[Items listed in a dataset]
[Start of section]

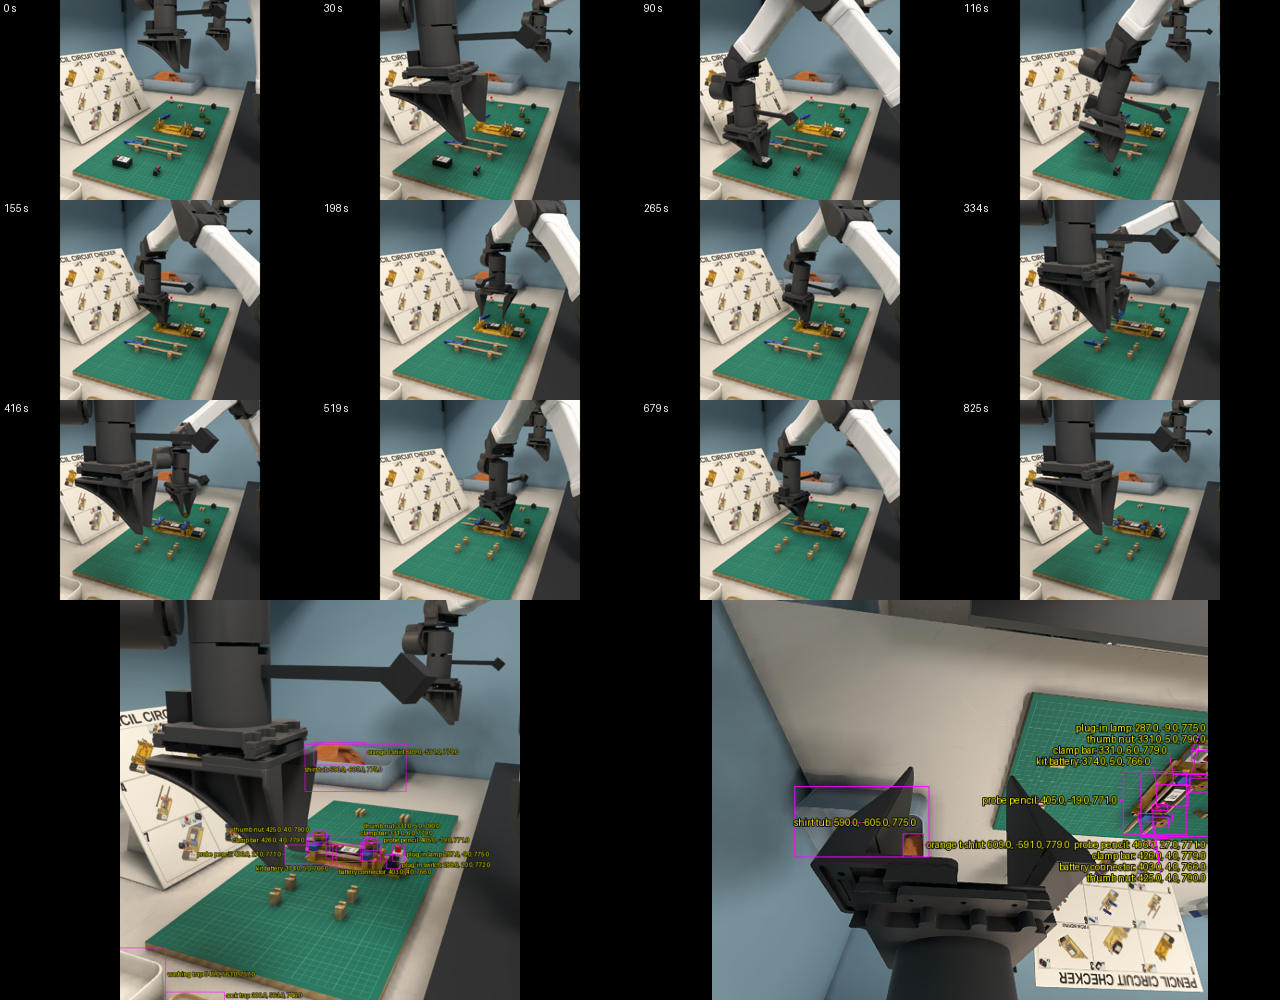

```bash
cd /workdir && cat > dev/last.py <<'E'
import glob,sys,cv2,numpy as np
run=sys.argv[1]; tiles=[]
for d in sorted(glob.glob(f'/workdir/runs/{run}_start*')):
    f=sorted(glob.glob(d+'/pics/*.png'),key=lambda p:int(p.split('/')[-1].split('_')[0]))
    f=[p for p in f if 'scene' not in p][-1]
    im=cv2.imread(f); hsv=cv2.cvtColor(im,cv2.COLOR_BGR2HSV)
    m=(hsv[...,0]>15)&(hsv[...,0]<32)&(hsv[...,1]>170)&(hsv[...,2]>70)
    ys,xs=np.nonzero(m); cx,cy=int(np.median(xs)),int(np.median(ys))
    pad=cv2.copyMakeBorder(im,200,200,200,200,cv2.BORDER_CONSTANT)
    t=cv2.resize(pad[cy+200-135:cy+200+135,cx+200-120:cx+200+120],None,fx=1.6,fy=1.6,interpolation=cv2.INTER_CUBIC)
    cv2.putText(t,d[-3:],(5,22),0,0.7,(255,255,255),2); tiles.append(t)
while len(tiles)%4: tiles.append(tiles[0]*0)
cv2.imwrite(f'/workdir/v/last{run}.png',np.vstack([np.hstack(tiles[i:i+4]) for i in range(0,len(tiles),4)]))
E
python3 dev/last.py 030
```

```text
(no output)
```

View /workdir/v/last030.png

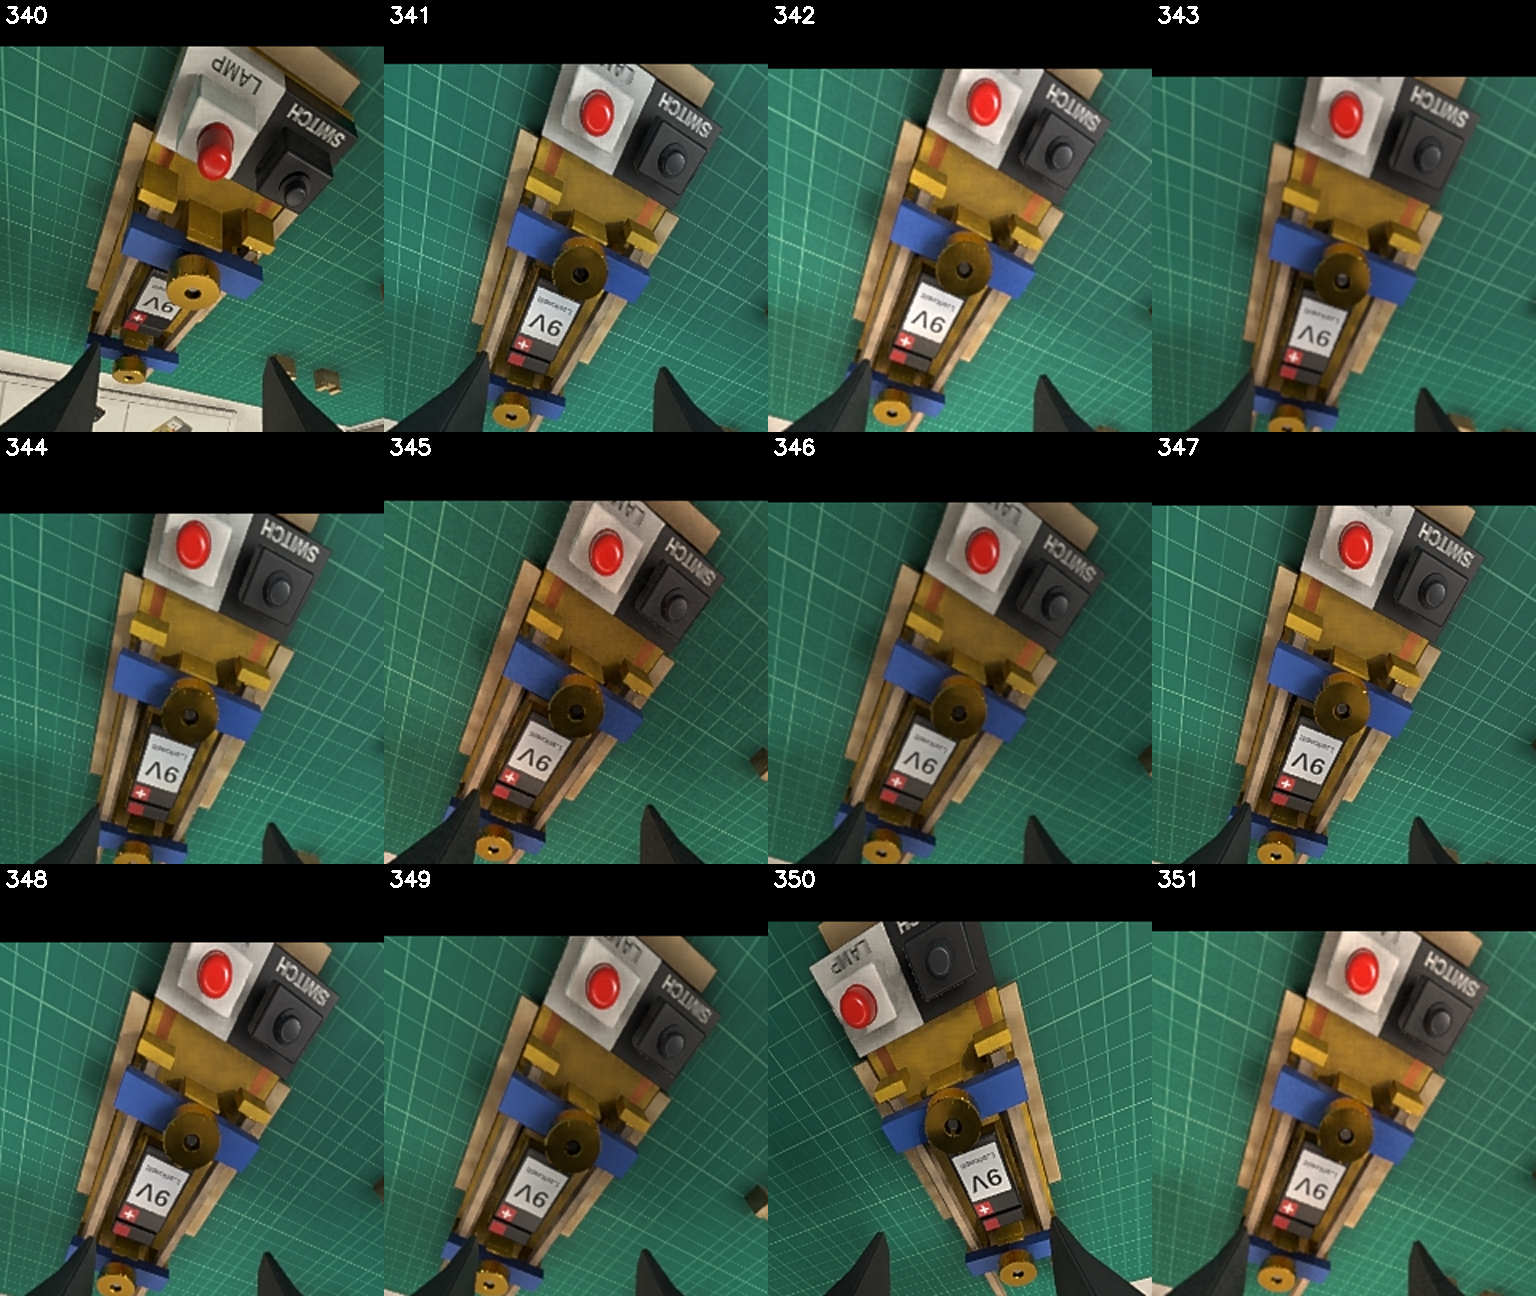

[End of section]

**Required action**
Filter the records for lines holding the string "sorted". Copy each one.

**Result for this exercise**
for d in sorted(glob.glob(f'/workdir/runs/{run}_start*')):
    f=sorted(glob.glob(d+'/pics/*.png'),key=lambda p:int(p.split('/')[-1].split('_')[0]))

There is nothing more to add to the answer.